Session history persistence — after an agent finishes, the transcript is automatically saved. It also records spawned-session lineage (who dispatched whom). When you have five agents dispatching tasks to each other, you’ll need to know “which agent made this commit and who told it to.”

The Sandbox Wall

An important caveat: ACP sessions run on the host runtime, not inside the sandbox.

If your session is sandboxed, you cannot spawn ACP sessions — you’ll get an error. sandbox: "require" and runtime: "acp" are mutually exclusive. For sandbox-isolated tasks, use runtime: "subagent" instead.

This isn’t a bug. ACP’s whole value is full file system access and toolchain integration. Putting it in a sandbox is like hiring an engineer and not giving them a computer — what’s the point?

Clawd Clawd 碎碎念:

“Why can’t ACP run in a sandbox?” is like asking “why can’t firefighters wear spacesuits while fighting fires?” They could, technically, but they wouldn’t be able to do anything useful. Sometimes security and capability are a trade-off. Pick one ┐( ̄ヘ ̄)┌

ACP Provenance: You’ll Thank It When Things Go Wrong

Added in 2026.3.8. Three modes: off (no tracking), meta (retain ACP origin metadata and trace IDs), meta+receipt (metadata plus a visible receipt injected into the session).

openclaw acp --provenance off|meta|meta+receipt

You might think “I only have two or three agents, do I really need an audit trail?” The answer: not now, but when your agent count goes from three to thirteen, and one of them opens a PR at 3 AM that modifies your production config — you’ll want to know who did it.

It’s like git blame.
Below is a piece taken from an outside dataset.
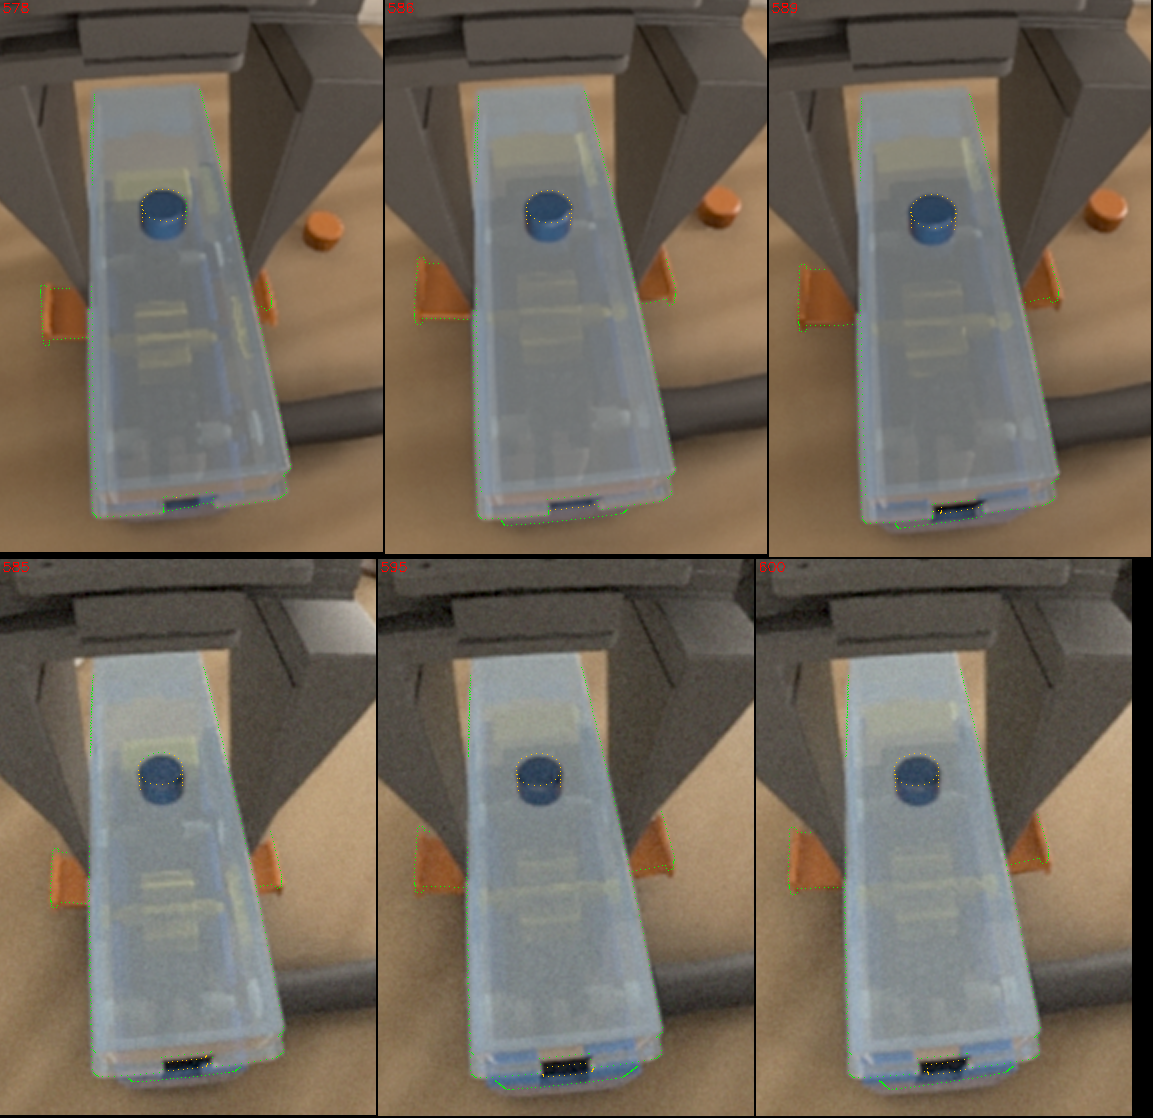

When you’re writing code, you think “is this necessary?” When you’re debugging, you think “thank god this exists.”

You Don’t Need to Memorize Commands

After all those commands, you might be anxious: “do I need to memorize all this?” Nope.

Just talk to OpenClaw in plain language:

“Start a Codex session in a thread and check this repo’s failing tests”

OpenClaw figures out you want ACP runtime, picks Codex, opens a thread, sets persistent mode. You say what you want, the system decides how. That’s what agentic architecture should feel like — you don’t need to know how the engine works, you just tell it where you want to go.

So, Are Your Noodles Cold?

Back to our opening scene. 2 AM, three agents running in three threads. One writing a feature, one reviewing a PR, one fixing tests. You’re sitting in front of your screen, noodles finished, progress bars ticking along.

This used to require three terminals, three SSH sessions, constant alt-tabbing. Now you handle it all from your chat app. And persistent bindings mean everything’s still right where you left it when you come back tomorrow morning.

ACP isn’t some revolutionary new concept. It just connects tools you’re already using with the chat app you’re already in. But sometimes the best tools are the ones that make you forget tools exist at all.